Earlier Oprah, who insisted throughout on the bona fides of the conversation, assured us that she had not been contractually obliged to call Jackson the 'King of Pop' (though the phrase occurred in the introductory titles anyway), adding usefully, 'I personally think that King of Pop is too limiting for you.' And while she did, as reported in newspapers from Bangkok to Bangui, ask the direct questions - How much plastic surgery? Do you lighten your skin? Are you a virgin? - she received the answers as Moses probably took down the Ten Commandments - very little visible scepticism and no supplementaries.

So Jackson's explanation that his skin-colour was the result of a skin disease passed away without comment. But if he uses make-up to even out the blotches and if he is proud to be a black American, why doesn't he use a darker brand? And where exactly does the heavy eye-liner and lip-stick come in? Similarly it might be true, as he pointed out, that hardly anybody in Los Angeles hasn't had plastic surgery but that still didn't answer the question of why he had, and to such drastic and androgynous ends (he looks now like a Barbie doll that has been whittled at by a malicious little brother). When asked about his relationships with women, he blocked with a cliche - 'I'm married to my work' - ignoring the fact that most celebrities manage a degree of polygamy in this respect. The mere fact that Winfrey asked the questions she did seems to have startled some viewers so much that they overlooked the fact that they weren't ever answered.

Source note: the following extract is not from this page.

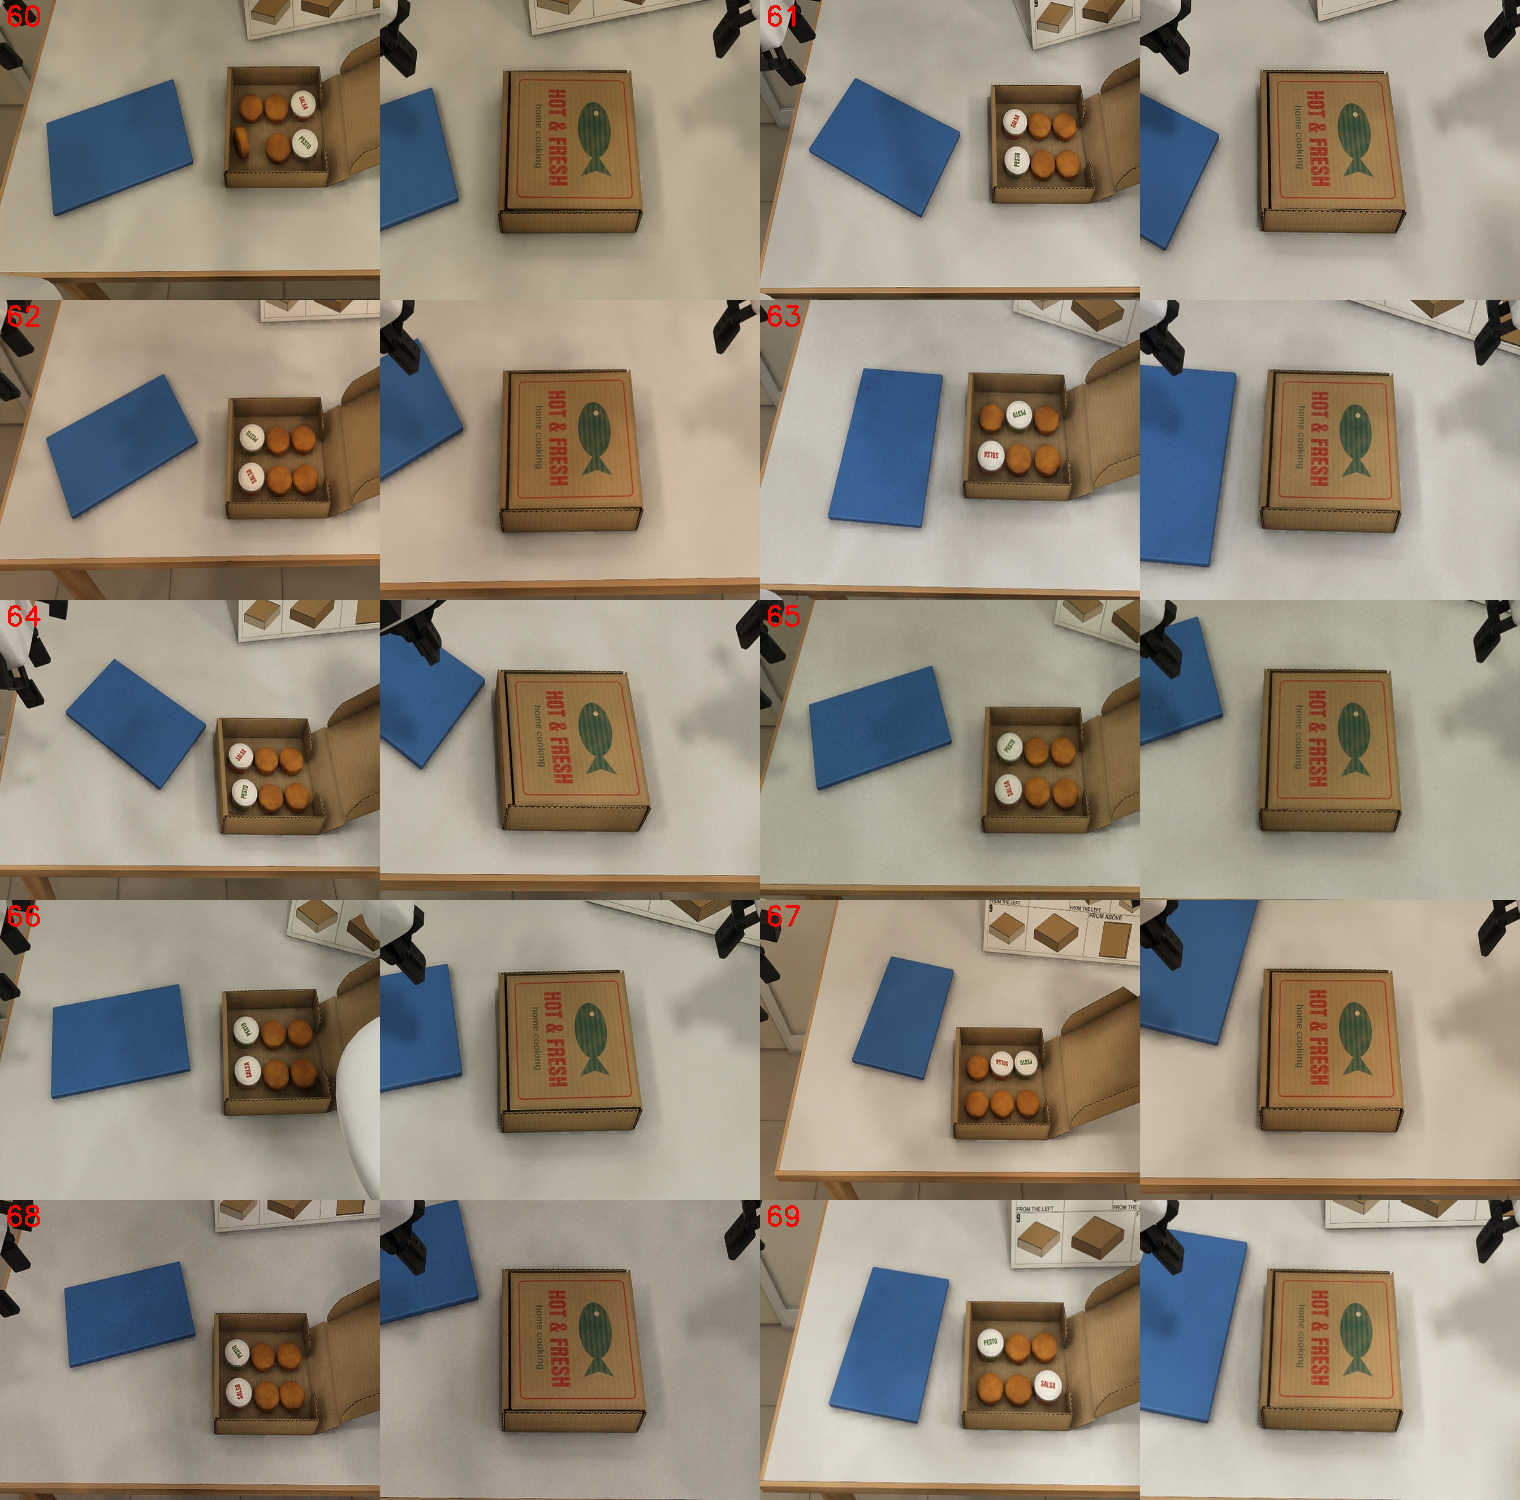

Even so, the result was fascinating - a demonstration of the strange enchantments of fame and the virtual impossibility of sincerity on American prime-time television, a medium that has devalued the currency of sentiment so much that the simplest emotional transactions have become impossible. Were La Toyah's stories of parental abuse true, asked Oprah. 'I haven't read her book,' replied Michael, 'but I love her dearly.' So what about his father? 'I love my father but I don't really know him,' he continued before revealing that he was so frightened of him that he frequently threw up before their meetings. These weren't really confessions, just observances of the American ceremony of candour, of which Oprah is high priestess.

In the absence of any real communication you had to look for clues in the details. In the spooky frigidity of Jackson's features, for instance, as he stood impassively at Elizabeth Taylor's shoulder while she sang his praises ('Highly intelligent, intuitive, understanding, sympathetic, generous to a fault almost'), his face unruffled by embarrassment or laughter. Or in the name of his ranch ('Neverland'), an odd choice for someone who protested at one point that his audience wouldn't let him grow up. Or in the Las Vegas style pantomimes of reluctance when Oprah asked him to dance, though a rhythm track was at once to hand when he 'spontaneously' obliged. Whatever he does to his face, this was a whitewash.